Por Antonio Bastos* e Diogo Justino**
Filme conta a história dos promotores que levaram os líderes ditadura militar argentina a julgamento
Argentina, 1985 (Santiago Mitre, 2022) conta a história dos promotores Júlio Strassera (Ricardo Darín) e Luis Moreno Ocampo (Peter Lanzani) que levaram os líderes da última ditadura militar argentina (1976-1983) a julgamento, no denominado “Juicio a las Juntas”. Vencedor do Globo de Ouro, do Prêmio Goya e indicado ao Oscar de melhor filme estrangeiro, o filme resgata um acontecimento histórico: a inédita condenação de uma ditadura militar por um tribunal civil, formado por concidadãos da própria nação subjugada e de acordo com suas leis nacionais, em menos de dois anos após a redemocratização.
Como não poderia ser diferente, a obra foi objeto de muitas interpelações na sociedade argentina, com críticas sobre a forma utilizada para contar a história, sobre ausências ou esvaziamentos de personagens importantes e sobre a politização do evento – seria um filme alfonsinista, radical***, peronista, kirchnerista ou antikirchnerista? Ou talvez nada disso. É certo que o filme permite discussões sobre o que contar e como contar, também traz à tona divergências sobre temas complexos e fatos específicos da história argentina, mas tudo dentro de um ponto central de concordância: o Nunca Más.

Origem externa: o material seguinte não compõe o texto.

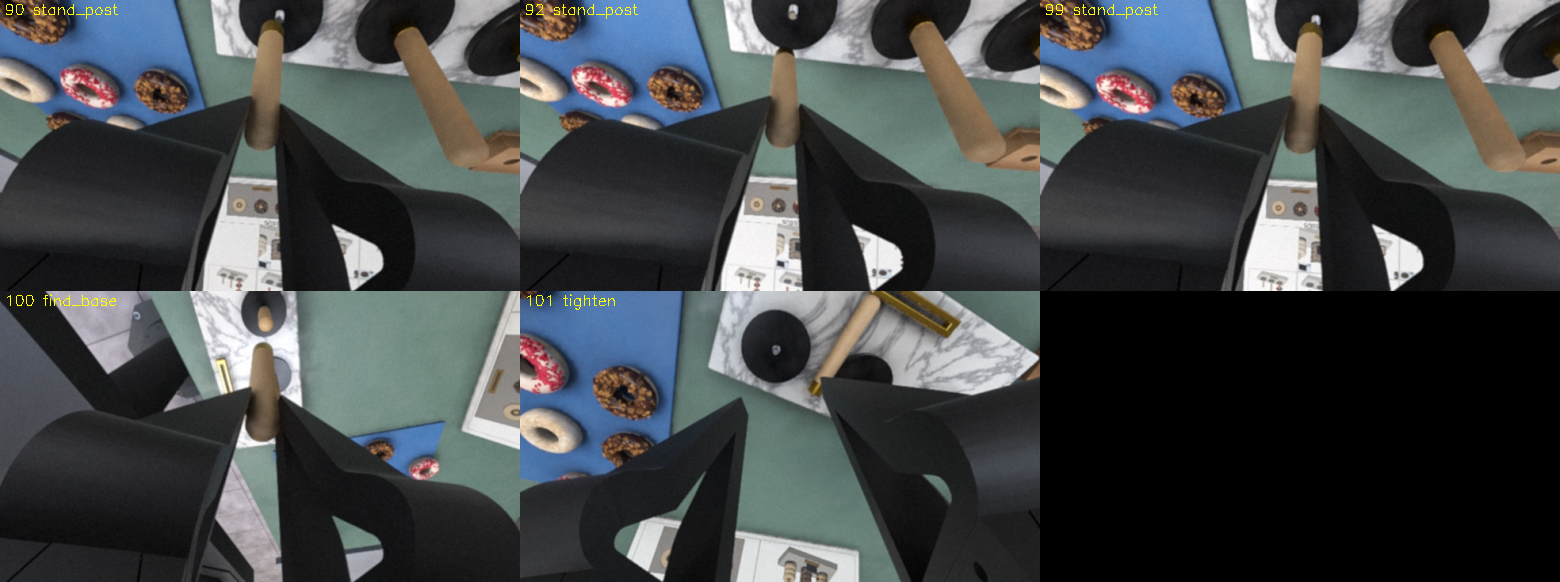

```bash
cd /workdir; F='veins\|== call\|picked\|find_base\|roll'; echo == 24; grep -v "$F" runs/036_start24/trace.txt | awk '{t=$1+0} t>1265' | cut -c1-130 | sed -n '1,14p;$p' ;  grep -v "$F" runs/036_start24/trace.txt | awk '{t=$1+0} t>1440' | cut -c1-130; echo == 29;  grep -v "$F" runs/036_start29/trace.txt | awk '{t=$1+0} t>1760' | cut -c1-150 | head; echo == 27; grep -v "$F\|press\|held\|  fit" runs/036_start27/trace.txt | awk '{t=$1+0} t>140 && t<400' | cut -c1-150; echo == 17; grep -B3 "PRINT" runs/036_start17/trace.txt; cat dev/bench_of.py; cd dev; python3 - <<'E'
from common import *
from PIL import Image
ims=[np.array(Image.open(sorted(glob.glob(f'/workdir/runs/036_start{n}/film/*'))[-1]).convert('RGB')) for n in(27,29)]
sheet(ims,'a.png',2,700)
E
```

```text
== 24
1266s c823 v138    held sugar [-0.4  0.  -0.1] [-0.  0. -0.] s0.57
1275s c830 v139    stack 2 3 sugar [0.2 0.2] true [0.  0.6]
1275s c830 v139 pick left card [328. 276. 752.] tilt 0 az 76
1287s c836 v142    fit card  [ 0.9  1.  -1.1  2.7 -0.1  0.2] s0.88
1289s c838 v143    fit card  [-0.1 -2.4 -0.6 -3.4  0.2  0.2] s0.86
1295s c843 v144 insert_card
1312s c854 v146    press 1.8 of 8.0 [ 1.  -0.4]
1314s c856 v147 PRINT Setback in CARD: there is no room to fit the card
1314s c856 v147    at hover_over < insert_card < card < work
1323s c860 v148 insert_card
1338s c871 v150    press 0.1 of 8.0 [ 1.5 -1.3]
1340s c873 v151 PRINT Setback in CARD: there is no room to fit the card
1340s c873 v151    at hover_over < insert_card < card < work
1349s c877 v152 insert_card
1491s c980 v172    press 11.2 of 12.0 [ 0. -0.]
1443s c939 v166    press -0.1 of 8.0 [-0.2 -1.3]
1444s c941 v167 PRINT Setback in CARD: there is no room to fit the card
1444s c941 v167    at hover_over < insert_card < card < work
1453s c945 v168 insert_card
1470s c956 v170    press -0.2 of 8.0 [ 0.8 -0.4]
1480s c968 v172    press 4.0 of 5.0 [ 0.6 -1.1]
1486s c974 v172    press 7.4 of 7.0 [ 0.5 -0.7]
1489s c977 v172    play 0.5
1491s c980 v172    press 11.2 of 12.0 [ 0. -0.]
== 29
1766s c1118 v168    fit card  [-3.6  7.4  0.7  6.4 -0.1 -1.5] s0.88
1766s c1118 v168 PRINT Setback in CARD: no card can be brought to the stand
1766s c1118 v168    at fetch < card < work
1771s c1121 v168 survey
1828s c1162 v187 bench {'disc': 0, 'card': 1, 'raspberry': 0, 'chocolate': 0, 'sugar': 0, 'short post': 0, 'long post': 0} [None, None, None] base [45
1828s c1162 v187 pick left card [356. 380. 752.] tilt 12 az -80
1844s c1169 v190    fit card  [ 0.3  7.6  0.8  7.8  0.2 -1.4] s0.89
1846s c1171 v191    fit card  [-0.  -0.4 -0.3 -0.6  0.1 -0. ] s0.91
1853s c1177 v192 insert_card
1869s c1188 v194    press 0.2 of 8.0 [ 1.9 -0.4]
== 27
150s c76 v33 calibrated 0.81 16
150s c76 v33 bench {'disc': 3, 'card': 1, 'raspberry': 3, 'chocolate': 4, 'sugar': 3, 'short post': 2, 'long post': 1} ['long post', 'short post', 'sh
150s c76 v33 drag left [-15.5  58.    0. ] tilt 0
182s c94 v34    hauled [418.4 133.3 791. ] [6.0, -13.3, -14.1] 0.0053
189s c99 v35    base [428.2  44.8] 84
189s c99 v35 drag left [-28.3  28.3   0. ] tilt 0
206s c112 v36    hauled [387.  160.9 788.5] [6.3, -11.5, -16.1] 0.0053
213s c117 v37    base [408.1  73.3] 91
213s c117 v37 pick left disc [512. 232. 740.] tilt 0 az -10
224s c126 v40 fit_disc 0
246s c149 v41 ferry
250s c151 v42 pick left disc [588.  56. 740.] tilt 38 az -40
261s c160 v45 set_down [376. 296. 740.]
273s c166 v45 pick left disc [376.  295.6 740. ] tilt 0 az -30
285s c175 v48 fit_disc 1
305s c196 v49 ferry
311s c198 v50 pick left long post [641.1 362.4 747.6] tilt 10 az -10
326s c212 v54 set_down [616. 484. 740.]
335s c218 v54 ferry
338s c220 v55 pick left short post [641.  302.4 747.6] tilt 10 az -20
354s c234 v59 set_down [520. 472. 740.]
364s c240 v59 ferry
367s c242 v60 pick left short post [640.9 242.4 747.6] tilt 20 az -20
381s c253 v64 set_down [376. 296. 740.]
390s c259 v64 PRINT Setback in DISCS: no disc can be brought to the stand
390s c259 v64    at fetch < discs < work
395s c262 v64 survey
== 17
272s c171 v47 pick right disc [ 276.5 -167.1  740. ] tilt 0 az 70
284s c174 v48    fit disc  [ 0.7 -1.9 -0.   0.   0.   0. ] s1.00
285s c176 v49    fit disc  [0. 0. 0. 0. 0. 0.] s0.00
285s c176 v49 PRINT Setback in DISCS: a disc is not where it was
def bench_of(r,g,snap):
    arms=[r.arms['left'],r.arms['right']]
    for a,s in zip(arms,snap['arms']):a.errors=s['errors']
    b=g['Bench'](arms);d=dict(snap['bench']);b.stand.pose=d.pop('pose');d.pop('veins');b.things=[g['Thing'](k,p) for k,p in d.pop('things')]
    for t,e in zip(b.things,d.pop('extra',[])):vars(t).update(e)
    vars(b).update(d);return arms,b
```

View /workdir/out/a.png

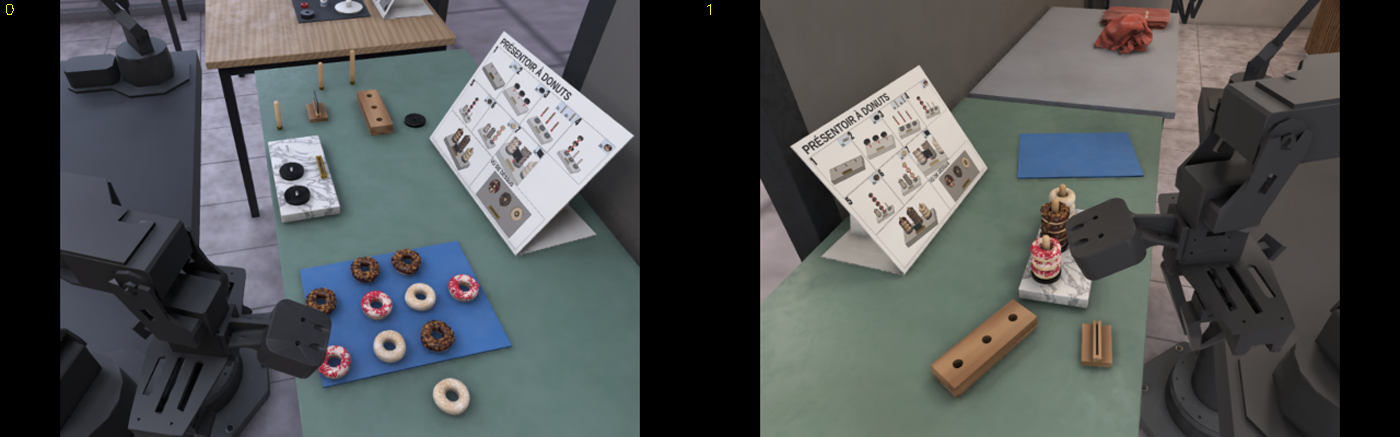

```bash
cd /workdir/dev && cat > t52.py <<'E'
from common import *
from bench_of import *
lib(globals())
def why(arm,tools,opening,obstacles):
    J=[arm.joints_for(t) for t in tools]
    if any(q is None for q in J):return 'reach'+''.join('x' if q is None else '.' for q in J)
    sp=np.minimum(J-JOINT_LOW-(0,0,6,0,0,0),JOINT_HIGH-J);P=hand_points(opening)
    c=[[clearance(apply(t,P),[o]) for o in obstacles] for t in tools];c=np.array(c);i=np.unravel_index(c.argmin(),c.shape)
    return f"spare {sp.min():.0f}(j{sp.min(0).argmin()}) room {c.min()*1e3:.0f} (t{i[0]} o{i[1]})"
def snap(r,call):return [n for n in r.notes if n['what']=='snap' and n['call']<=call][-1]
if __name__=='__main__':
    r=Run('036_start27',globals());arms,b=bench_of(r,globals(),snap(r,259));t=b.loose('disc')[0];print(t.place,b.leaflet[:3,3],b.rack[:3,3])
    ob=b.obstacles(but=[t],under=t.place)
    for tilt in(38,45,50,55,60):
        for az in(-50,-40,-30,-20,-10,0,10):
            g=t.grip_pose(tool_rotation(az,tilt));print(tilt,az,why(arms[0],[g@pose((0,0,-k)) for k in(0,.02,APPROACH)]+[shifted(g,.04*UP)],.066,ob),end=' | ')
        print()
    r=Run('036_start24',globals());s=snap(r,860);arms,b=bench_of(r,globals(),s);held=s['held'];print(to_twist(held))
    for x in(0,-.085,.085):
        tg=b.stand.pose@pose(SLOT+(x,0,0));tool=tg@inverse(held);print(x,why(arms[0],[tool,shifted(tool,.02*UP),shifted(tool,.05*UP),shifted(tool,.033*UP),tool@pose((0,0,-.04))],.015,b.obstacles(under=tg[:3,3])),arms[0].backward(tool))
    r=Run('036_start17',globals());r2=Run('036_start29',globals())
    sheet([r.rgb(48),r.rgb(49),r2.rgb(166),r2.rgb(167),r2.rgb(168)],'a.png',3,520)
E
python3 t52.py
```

A proposta deste texto é usar a obra para explorar eventos que não aparecem nela, principalmente pensando no contexto histórico mais amplo, naquilo que aconteceu antes e depois de 1985.
É notável o modo como o filme trabalha os elementos do Tribunal, principalmente o espaço dado às vítimas-testemunhas, cujas aparições foram decisivas naquele contexto. O julgamento das Juntas Militares de Governo, que governaram o país depois do Golpe de 1976, foi transmitido pelo rádio e teve longo alcance e impacto na sociedade argentina ao expor massivamente as atrocidades cometidas pelos militares.
No filme, vemos a mãe do promotor Moreno Ocampo, que frequentava a mesma missa que o General Videla (principal líder das Juntas) e o considerava um cidadão de bem, mudar de lado depois de ouvir o relato de uma das vítimas no julgamento. Segundo Ocampo, tal fato realmente aconteceu como narrado no filme. Tratava-se do testemunho de Adriana Calvo de Laborde. Uma personagem fundamental para o caso e emblemática na luta por Memória, Verdade e Justiça na Argentina, que foi presa por pertencer à FAP (Federación Argentina de Psicólogos), confundida com as Fuerzas Armadas Peronistas.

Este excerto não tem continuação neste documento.